Why Apple’s new MacBook Pros don’t need 32GB of RAM – November 10, 2016
Apple’s MacBook Pro can easily run a ridiculous number of ‘pro’ apps simultaneously with 16GB RAM – November 5, 2016
Phil Schiller: Apple has more orders for MacBook Pro with Touch Bar than for any other professional Mac notebook ever – November 2, 2016
Apple unveils groundbreaking new MacBook Pro with revolutionary Touch Bar and huge Force Touch trackpad – October 27, 2016


    1. Schiller is full of shit.

      He has about as much courage as the Cowardly Lion in the Wizard of Oz.

      Tim Cook and his incompetent, bumbling Keystone Cops (Cue, Ive, and Schiller) need to go immediately.

        1. The alternative is fucking obvious. Apple needs to stop pasting the Pro label on thin fashion items. There is no defense for intentionally withholding the best hardware in order to prioritize Jony’s ridiculous obsession with being thin. Apple no longer makes ANYTHING that is user-focused, powerful, and customizable to be called professional.

          Longtime users have been complaining for years how fashionistas and bean counters will ruin Apple. Well, here you go. Apple no longer moves forward the user experience. It is years behind in performance and now makes disposable machines that are designed for one primary purpose: to force you to subscribe to the disastrous icloud.

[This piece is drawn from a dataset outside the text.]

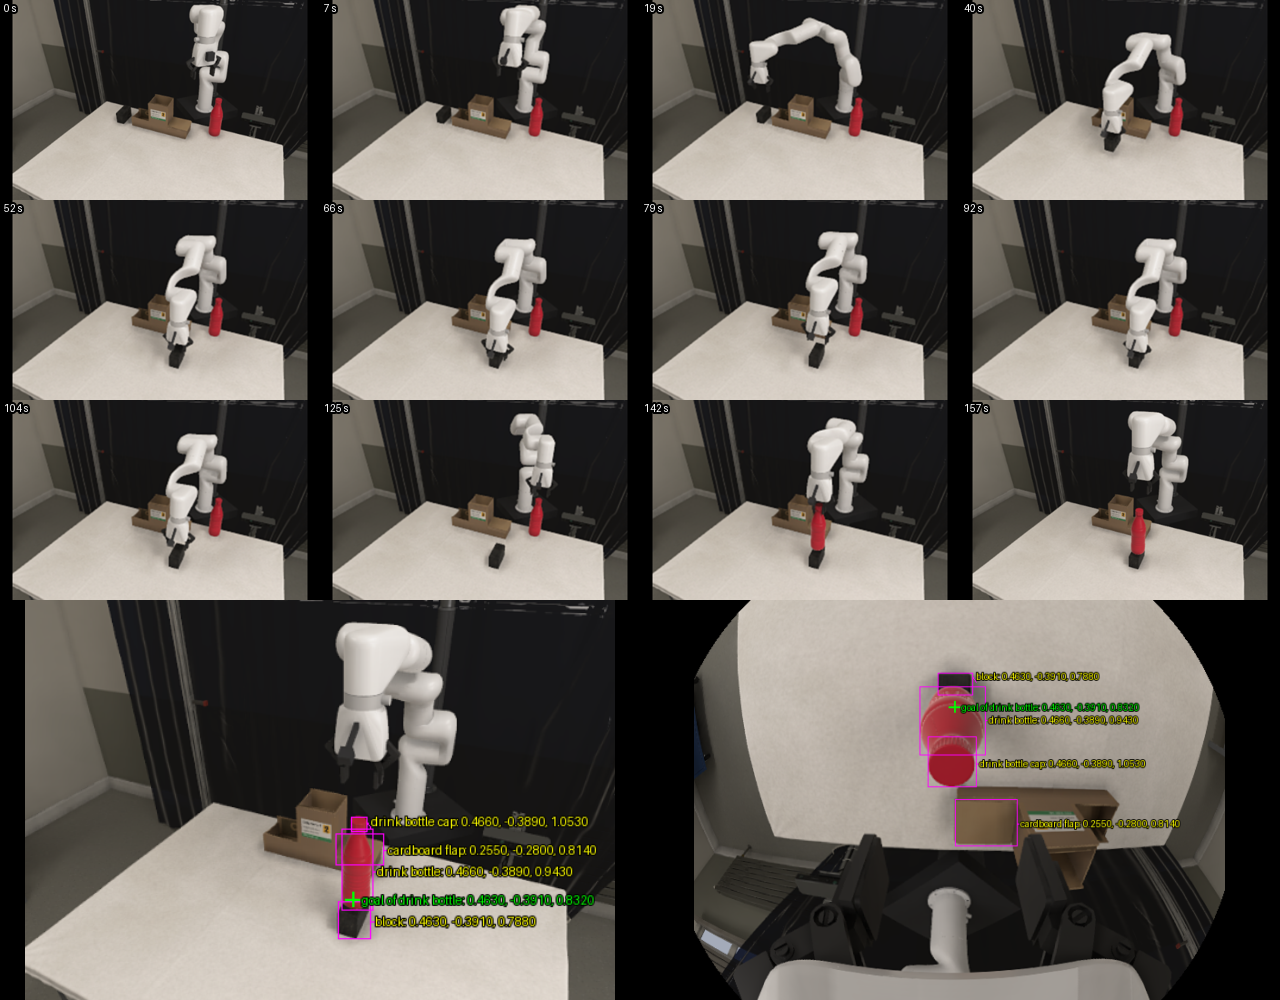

Sorry Apple, you have totally lost the plot. We can only hope that with new management you will again discover your roots, which was once to place user options and experience above all else. Those were good days, but since you show no loyalty to your users in keeping your Macs competitive and affordable, you will keep losing what few professionals you had left. Good luck selling overpriced fashion accessories to rich pop tarts and Facebook dweebs. I’m sue it will go fine for another few years until that fad passes and some young hungry company steps in with better products that just work.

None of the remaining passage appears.